The half-angle formulas are crucial in trigonometry, particularly useful when dealing with expressions involving angles that are not the standard multiples of a base angle. Half-angle formulas help in expressing angles as half of other angles, providing a way to simplify or transform certain trigonometric expressions. For example, the formula for cosine of a half-angle is:

• \( \cos \left(\frac{A}{2}\right) = \sqrt{\frac{1 + \cos A}{2}} \)
• \( \cos \left(\frac{B}{2}\right) = \sqrt{\frac{1 + \cos B}{2}} \)
• \( \cos \left(\frac{C}{2}\right) = \sqrt{\frac{1 + \cos C}{2}} \)

These expressions allow us to convert the problem into a form where other trigonometric identities become applicable. Having these formulas at your disposal can simplify the work involving geometric proofs or transformations involving the angles of a triangle.
It becomes particularly beneficial in proof exercises, enabling transformations that reveal deeper relations in trigonometric equations.

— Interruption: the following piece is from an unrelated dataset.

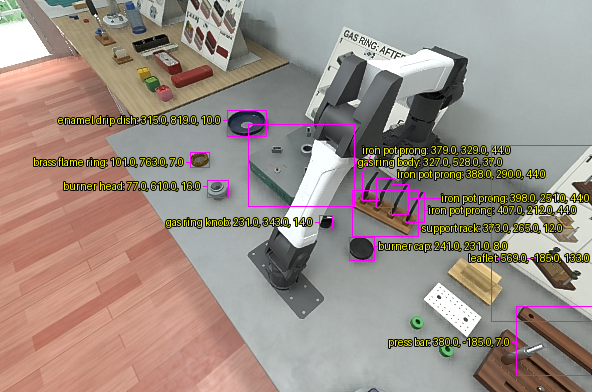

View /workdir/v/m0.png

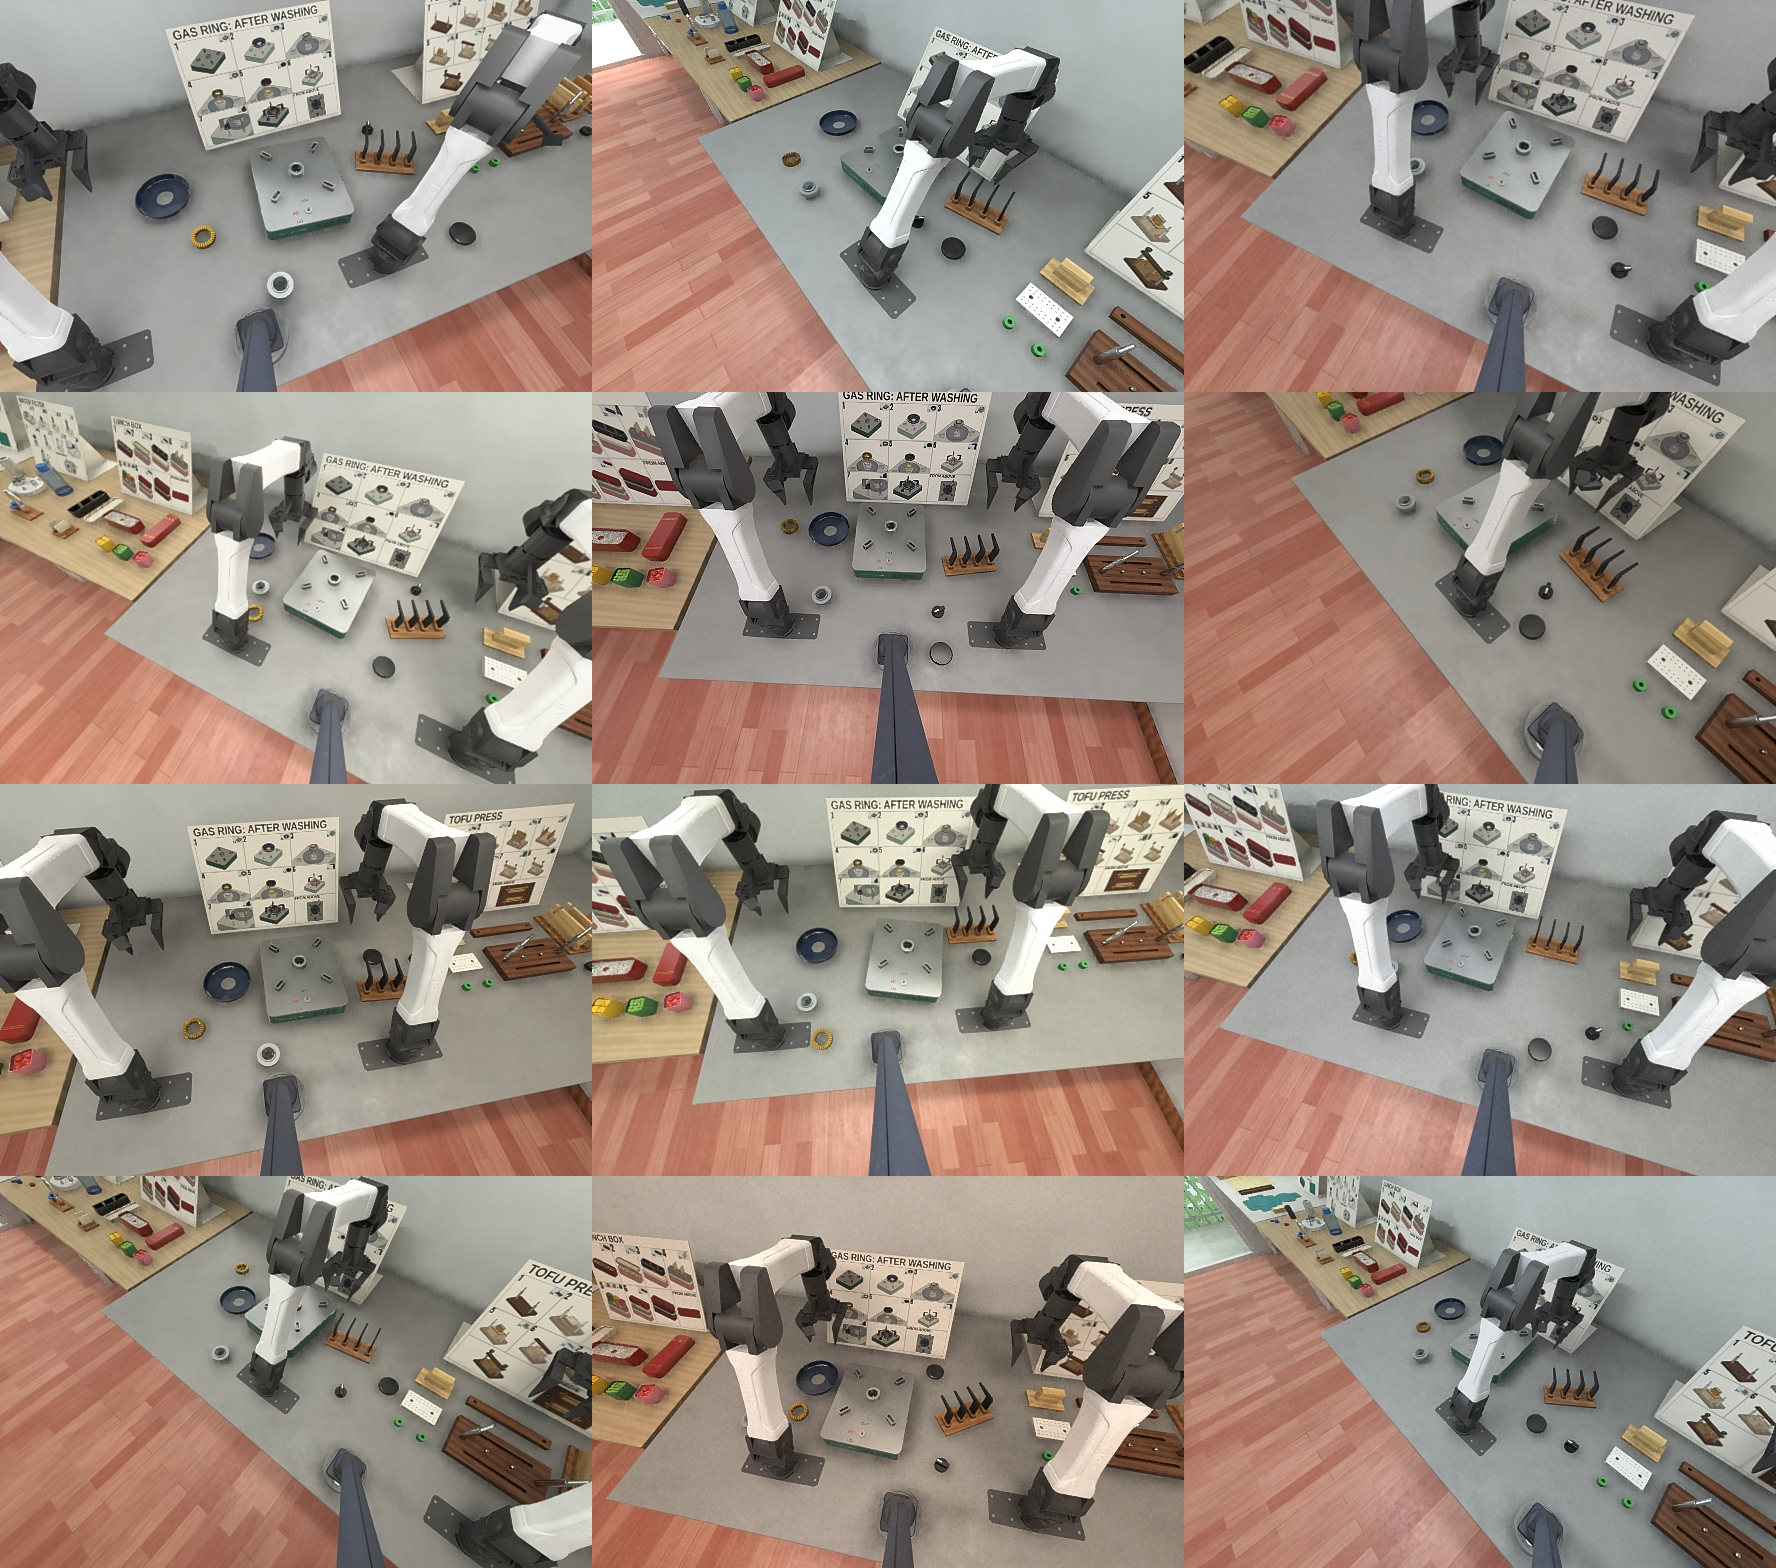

The Law of Cosines is akin to the Pythagorean theorem but applicable to any triangle, not just right-angled ones. It provides a relationship between the lengths of a triangle's sides and its cosine of one of its angles. Mathematically, it is given as:

• \( \cos A = \frac{b^2 + c^2 - a^2}{2bc} \)
• \( \cos B = \frac{a^2 + c^2 - b^2}{2ac} \)
• \( \cos C = \frac{a^2 + b^2 - c^2}{2ab} \)

In the exercise step-by-step solution, the Law of Cosines allows us to express cosines of angles in terms of the triangle's side lengths. This is essential for substituting back into expressions that would otherwise be tricky to evaluate using angles alone, offering a more calculable approach. It sheds light on the symmetry of the triangle through its connections with side lengths and angles.

The Sine Rule is another trigonometric identity that relates the side lengths of a triangle to the sines of its angles. It is particularly useful for solving triangles, finding unknown sides, or angles when enough information is known about the other parts. The rule is:

• \( \frac{a}{\sin A} = \frac{b}{\sin B} = \frac{c}{\sin C} = 2R \)

Where \( R \) is the circumradius of the triangle. In proving the formula from the exercise, the Sine Rule facilitates rewriting sides \( a, b, \) and \( c \) in terms of the sinusoidal function and the circumradius \( R \). This substitution simplifies expressions involving products of side lengths and angles, aligning them with the trigonometric identity framework needed for further simplification and final proof steps in geometry problems.

Calculating the area of a triangle can be approached from various mathematical formulas depending on the known quantities (sides, angles, etc.). A common formula involves sides and the included angle or the semi-perimeter and all three sides, notably Heron's formula:

• \( \Delta = \sqrt{s(s-a)(s-b)(s-c)} \)
• where \( s = \frac{a+b+c}{2} \) is the semi-perimeter.

Alternatively, when using trigonometry, the area formula incorporating sine is:

• \( \Delta = \frac{1}{2}ab\sin C \)

In the context of trigonometric identities, the area can also be expressed through angles and circumradius, as derived in the exercise solution:

• \( \Delta = 4R^2\sin A\sin B\sin C \)

This multifaceted approach simplifies the expression into a manageable format, providing clarity and easing the burden of computation in proofs.